Another French analyst, Jacques Reland, a senior research fellow at the Global Policy Institute, a London-based think tank, said: “Everyone knows it’s going to be a disaster for Mr Macron, leaving his party [La Republique En Marche] with few councillors and very few mayors, hardly any in big towns.

“But it’s important to remember that the French generally distrust politicians with the exception of their mayors. Those who seem to have done a good job during the pandemic will benefit in the vote.”

France has recorded the fifth-highest number of deaths related to Covid-19, with a total of about 30,000. Only the US, Brazil, Britain and Italy have experienced greater mortality.

But “deconfinement” is well under away. Schools, restaurants and cafes, cinemas and public attractions are among facilities that have reopened. Discotheques remain closed and the Ligue 1 football season has been abandoned with the clear leaders Paris Saint-Germain (PSG) declared champions – unlike top-league equivalents in other European countries, where fixtures have resumed without spectators – but beaches are filling up and life is gradually returning to the “new normal”.

The timing of the elections unexpectedly recalls a three-year-old scandal that continues to affect French political life.

Until a few months before the elections that installed Mr Macron at the Elysee Palace, the favourite to win was Francois Fillon, the candidate for the centre-right Republicains and a former prime minister.

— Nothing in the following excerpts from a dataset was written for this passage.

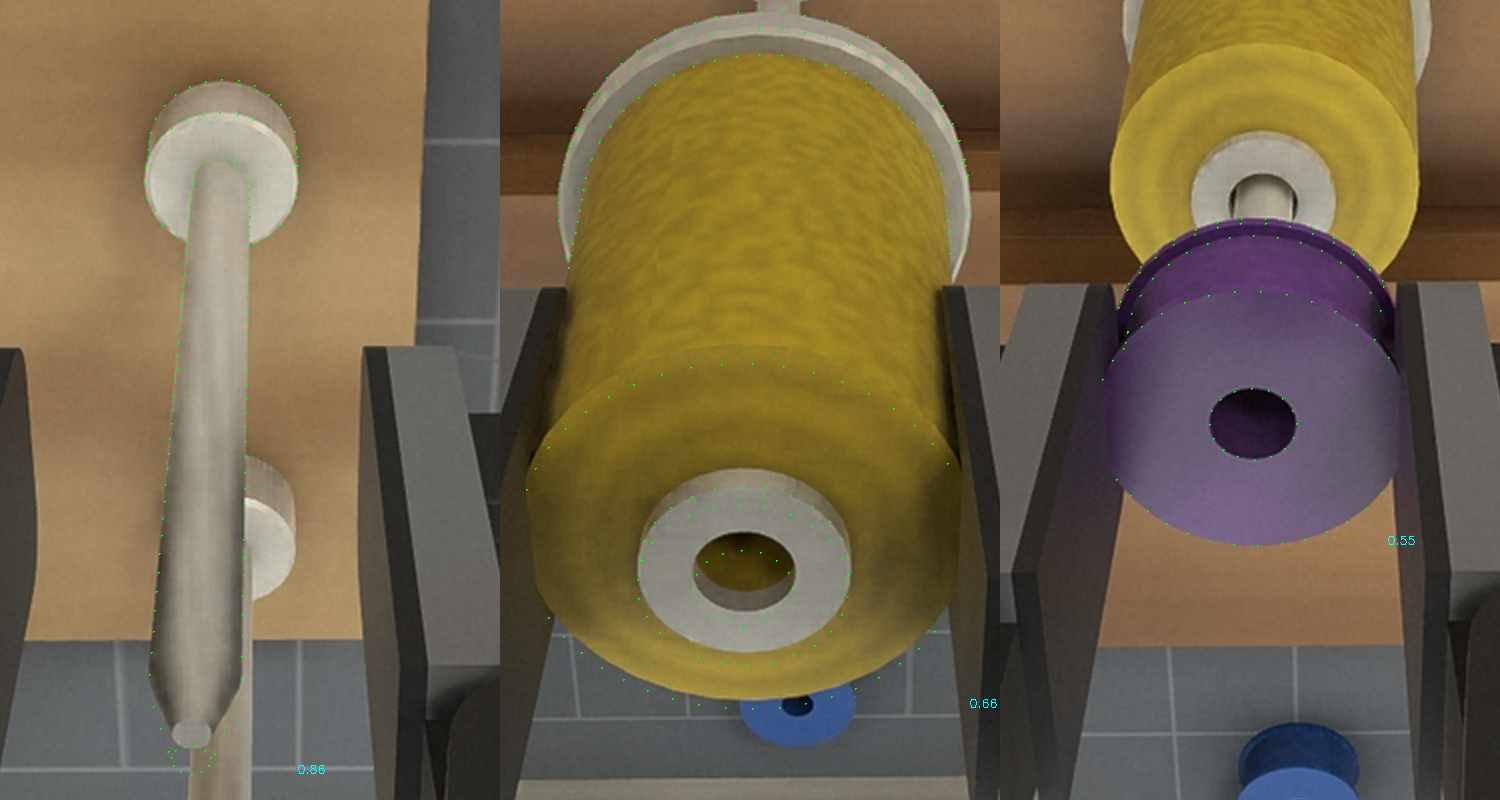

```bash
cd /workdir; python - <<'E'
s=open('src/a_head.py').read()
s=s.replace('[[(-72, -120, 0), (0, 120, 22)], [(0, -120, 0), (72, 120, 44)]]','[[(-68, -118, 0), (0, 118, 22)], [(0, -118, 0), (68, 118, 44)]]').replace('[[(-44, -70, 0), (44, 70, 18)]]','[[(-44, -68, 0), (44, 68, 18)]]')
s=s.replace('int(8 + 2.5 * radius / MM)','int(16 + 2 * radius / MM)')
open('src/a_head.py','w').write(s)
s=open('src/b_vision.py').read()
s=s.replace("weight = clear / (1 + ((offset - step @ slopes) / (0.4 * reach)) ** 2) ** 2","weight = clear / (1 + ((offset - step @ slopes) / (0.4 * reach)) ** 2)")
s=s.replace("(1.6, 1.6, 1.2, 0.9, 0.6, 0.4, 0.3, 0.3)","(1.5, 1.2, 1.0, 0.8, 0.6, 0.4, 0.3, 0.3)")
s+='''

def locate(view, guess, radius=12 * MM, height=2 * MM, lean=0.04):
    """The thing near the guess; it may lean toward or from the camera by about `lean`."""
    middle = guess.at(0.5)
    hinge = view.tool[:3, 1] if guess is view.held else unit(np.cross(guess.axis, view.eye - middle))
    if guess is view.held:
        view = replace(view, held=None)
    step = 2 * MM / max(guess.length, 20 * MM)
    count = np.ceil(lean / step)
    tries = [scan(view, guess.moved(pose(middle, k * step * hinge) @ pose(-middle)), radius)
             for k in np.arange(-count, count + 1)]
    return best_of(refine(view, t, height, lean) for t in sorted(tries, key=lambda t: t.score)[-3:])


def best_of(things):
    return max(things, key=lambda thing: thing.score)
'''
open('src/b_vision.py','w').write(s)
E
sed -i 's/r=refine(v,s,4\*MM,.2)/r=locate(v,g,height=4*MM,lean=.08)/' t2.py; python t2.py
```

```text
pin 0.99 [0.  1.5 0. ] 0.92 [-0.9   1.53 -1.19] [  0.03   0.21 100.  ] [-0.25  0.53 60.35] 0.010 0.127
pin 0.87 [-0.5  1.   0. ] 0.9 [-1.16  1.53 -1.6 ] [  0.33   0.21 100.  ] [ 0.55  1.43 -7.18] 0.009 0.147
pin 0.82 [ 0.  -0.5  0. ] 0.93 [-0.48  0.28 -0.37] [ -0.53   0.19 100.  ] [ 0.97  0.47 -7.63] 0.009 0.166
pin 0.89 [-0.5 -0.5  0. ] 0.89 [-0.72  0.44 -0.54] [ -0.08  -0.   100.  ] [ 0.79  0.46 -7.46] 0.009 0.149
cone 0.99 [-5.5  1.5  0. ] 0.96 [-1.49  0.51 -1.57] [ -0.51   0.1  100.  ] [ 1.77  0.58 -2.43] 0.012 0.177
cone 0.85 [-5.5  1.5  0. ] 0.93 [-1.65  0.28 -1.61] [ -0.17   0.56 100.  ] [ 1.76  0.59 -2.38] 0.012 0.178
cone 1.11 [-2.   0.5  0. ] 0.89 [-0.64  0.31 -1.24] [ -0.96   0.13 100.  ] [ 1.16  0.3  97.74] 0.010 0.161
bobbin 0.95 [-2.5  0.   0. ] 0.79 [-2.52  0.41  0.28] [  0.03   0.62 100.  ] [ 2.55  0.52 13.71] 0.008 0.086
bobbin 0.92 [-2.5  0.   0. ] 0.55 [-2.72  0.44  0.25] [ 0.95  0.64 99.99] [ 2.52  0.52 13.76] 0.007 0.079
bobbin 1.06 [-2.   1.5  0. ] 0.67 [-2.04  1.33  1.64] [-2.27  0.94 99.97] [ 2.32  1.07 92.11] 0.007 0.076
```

His chances were wrecked by revelations of payments of hundreds of thousands of euros from public funds to his British wife, Penelope, for allegedly fictitious duties on his behalf over a 15-year period, income both claim was legitimate.

Sunday’s voting takes place on the eve of verdicts in the couple’s trial for embezzlement. Instead of leading his party and serving as France’s president, Mr Fillon risks imprisonment if convicted, prosecutors having called for a three-year term for him, a suspended sentence for his wife as “consenting victim” of his actions and huge fines for both.